The answer is found in the history of the subject. Although the State could not appeal from an order granting a conventional motion for a new trial, it could appeal from a judgment in a habeas corpus proceeding. The reason was that habeas corpus was regarded as a separate civil proceeding rather than a step in the criminal cause and hence the State could seek a review as in any other civil matter. State v. Daniels, 38 N.J. 242, 246 (1962); State v. Court of Common Pleas of the County of Mercer, 1 N.J. 14 (1948); State v. Rivers, 16 N.J. Super. 159 (App. Div. 1951).
This distinction between a motion for a new trial and a proceeding in habeas corpus still exists, although somewhat obscured by recent events. The reach of habeas corpus has been expanded, sundry denials of fundamental fairness being deemed to be "jurisdictional" and hence remediable under that ancient writ. See State v. Cynkowski, 10 N.J. 571, 576 (1952). At the same time there has developed an impatience with procedural niceties, so that if sufficient reason appears in the moving papers, the grievance is aired whether the
[42 NJ Page 102]
application is called a motion for a new trial or a petition for a writ of habeas corpus. But in thus cutting through procedural knots at the trial level, there is no intent to deprive the State of its existing right of review, or to suggest that the question of appealability shall be determined by the vehicle used to bring the issue into court. Rather the State's right to appeal depends upon the nature of the issue and its relation to the preexisting right to review.
We recently adopted R.R. 3:10A to prescribe a single all-embracing procedure for post-conviction review and in doing so we overlooked the question as to the scope of the State's right of appeal. We provided for the use of a petition, and directed it to be filed in the original criminal cause, R.R. 3:10A-1 and 7, in part to the end that the entire history of a defendant's efforts to undo his conviction will be immediately known. R.R. 3:10A-9 provides that the State may file an answer or move to dismiss. The trial court's disposition of the petition is called a "judgment," and R.R. 3:10A-12 says "Such judgment shall constitute a final judgment in a criminal cause." In so providing we were thinking of how a defendant's appeal should be prosecuted, and to that end the judgment was equated with a final judgment. But the question whether the State could appeal did not occur to us, and thus no effort was made to delineate or deal with the cases in which that right existed.
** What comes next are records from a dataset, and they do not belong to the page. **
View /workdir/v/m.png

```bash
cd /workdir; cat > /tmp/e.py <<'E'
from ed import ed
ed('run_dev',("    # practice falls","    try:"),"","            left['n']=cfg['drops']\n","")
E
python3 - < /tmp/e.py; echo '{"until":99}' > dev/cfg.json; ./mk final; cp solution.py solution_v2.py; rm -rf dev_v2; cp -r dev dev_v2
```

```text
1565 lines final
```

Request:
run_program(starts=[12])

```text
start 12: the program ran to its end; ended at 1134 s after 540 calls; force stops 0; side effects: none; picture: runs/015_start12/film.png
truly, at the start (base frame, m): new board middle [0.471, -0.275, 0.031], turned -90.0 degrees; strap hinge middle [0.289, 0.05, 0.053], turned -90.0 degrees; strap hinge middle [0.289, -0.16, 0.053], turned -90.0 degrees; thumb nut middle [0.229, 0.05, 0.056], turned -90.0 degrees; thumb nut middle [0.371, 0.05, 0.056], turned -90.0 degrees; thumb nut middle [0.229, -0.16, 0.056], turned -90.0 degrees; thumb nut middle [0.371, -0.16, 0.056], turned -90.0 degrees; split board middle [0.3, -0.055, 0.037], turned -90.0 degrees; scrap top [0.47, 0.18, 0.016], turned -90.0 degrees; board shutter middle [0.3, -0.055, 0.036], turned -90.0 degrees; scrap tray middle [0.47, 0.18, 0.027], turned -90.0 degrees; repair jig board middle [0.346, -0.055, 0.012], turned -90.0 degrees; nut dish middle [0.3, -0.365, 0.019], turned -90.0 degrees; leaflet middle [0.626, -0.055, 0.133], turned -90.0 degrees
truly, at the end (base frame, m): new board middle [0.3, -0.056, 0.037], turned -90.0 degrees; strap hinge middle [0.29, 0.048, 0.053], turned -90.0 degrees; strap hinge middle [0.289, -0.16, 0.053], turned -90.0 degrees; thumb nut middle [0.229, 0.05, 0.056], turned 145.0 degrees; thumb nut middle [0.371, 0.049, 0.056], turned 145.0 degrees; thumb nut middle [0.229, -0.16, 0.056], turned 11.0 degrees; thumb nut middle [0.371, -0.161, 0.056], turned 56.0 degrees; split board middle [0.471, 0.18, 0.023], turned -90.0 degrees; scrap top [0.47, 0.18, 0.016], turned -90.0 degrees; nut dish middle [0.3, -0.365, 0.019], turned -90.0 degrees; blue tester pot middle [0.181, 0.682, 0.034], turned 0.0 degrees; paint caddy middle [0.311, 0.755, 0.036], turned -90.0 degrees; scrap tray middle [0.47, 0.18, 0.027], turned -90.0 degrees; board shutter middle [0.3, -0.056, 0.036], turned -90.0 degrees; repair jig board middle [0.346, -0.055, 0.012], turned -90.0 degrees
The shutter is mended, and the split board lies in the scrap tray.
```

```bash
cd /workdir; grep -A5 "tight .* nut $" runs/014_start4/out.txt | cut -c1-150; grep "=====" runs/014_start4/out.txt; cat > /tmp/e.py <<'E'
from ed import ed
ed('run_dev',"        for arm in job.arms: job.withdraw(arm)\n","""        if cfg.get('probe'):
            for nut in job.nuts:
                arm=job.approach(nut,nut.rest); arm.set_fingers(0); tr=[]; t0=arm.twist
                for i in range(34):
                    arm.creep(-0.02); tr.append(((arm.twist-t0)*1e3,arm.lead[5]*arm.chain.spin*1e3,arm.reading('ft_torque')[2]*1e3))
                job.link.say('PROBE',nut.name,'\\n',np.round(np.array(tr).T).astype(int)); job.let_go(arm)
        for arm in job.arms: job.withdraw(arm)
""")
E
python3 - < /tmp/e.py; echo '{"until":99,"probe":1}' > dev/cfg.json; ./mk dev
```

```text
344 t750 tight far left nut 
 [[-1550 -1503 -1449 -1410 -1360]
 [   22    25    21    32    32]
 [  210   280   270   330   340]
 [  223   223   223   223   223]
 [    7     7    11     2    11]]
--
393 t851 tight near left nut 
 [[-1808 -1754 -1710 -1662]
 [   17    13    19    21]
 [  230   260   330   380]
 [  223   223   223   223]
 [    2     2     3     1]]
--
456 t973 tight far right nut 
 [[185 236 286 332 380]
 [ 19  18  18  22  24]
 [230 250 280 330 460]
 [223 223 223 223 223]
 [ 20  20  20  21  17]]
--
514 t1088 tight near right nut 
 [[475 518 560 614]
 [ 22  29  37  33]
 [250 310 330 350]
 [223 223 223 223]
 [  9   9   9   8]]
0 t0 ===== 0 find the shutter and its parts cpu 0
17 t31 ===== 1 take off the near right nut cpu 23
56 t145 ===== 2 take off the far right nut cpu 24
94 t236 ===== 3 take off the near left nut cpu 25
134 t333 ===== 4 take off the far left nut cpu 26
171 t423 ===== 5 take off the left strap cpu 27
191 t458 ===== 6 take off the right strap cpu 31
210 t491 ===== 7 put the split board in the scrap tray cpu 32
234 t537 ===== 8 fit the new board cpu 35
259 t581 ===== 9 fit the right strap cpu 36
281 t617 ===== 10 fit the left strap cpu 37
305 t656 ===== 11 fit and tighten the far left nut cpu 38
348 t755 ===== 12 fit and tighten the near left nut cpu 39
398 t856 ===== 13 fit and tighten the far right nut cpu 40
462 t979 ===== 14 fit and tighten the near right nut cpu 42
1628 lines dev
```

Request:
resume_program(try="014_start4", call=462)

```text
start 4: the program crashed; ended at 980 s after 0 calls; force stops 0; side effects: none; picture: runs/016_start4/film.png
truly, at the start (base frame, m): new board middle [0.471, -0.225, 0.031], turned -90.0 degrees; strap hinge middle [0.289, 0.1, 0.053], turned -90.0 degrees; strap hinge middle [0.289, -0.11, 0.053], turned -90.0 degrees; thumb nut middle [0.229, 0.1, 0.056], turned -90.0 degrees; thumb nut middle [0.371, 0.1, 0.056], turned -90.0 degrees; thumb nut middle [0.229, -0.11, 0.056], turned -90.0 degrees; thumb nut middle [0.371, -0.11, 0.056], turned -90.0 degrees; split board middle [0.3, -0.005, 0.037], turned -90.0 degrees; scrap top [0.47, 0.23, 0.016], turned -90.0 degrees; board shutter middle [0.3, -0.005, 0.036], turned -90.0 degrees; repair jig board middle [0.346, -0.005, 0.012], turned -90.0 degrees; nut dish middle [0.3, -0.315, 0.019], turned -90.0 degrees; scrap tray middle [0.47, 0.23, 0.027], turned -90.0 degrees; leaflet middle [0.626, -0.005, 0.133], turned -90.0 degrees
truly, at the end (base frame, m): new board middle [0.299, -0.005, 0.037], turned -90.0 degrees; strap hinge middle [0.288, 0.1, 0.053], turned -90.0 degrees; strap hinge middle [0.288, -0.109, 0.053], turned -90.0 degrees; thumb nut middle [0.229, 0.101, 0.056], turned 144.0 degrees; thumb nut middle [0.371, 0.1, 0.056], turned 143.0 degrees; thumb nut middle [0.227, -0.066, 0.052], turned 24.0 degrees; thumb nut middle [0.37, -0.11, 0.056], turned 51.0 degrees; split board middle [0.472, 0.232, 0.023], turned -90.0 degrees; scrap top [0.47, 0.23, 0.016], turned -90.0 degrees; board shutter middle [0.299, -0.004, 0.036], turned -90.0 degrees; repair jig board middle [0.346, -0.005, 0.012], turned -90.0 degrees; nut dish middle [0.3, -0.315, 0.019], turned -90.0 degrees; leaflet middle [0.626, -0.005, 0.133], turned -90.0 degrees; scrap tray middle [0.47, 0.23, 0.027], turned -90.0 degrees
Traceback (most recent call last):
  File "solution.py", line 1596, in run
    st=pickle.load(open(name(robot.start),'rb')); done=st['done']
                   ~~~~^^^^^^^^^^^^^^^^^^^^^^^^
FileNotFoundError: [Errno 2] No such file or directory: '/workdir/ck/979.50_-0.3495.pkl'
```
Obviously the State's right to appeal should not hinge upon whether the proceeding is given one tag rather than another. For example, in State v. Grillo, 16 N.J. 103 (1954), a companion case to Rosania, supra (33 N.J. 267), Grillo employed a motion for a new trial to assert his claim that he was denied due process because of the alleged bias of a juror. He was denied relief on the merits. Later Grillo advanced the same charge in the federal courts in a proceeding for a writ of habeas corpus. He lost at the trial level but prevailed on appeal. United States v. McCorkle, 248 F.2d 1 (3 Cir. 1957), cert. denied 355 U.S. 873, 78 S. Ct. 121, 2 L. Ed. 2 d 77 (1957). There seems to be no doubt that, had Grillo succeeded
[42 NJ Page 103]
in the United States District Court, the State could have appealed. See Knewel v. Egan, 268 U.S. 442, 45 S. Ct. 522, 69 L. Ed. 1036 (1925). It would hardly make sense to have the State's right to appellate review in such cases depend upon the procedural route which is employed to raise an issue rather than upon the nature and significance of that issue.
It seems to us that the correct rule is this: the State may not appeal from a trial court's order for a new trial based upon the record of the trial itself (including newly discovered evidence which must be weighed in the light of the existing record). On the other hand, if the attack is collateral in nature and involves issues not litigated in the main case, the order should be reviewable on the State's behalf. The distinction of course is the one discussed above, between the traditional motion for a new trial and a proceeding for relief based upon lack of jurisdiction or upon fundamental unfairness remediable under the expanded view of habeas corpus.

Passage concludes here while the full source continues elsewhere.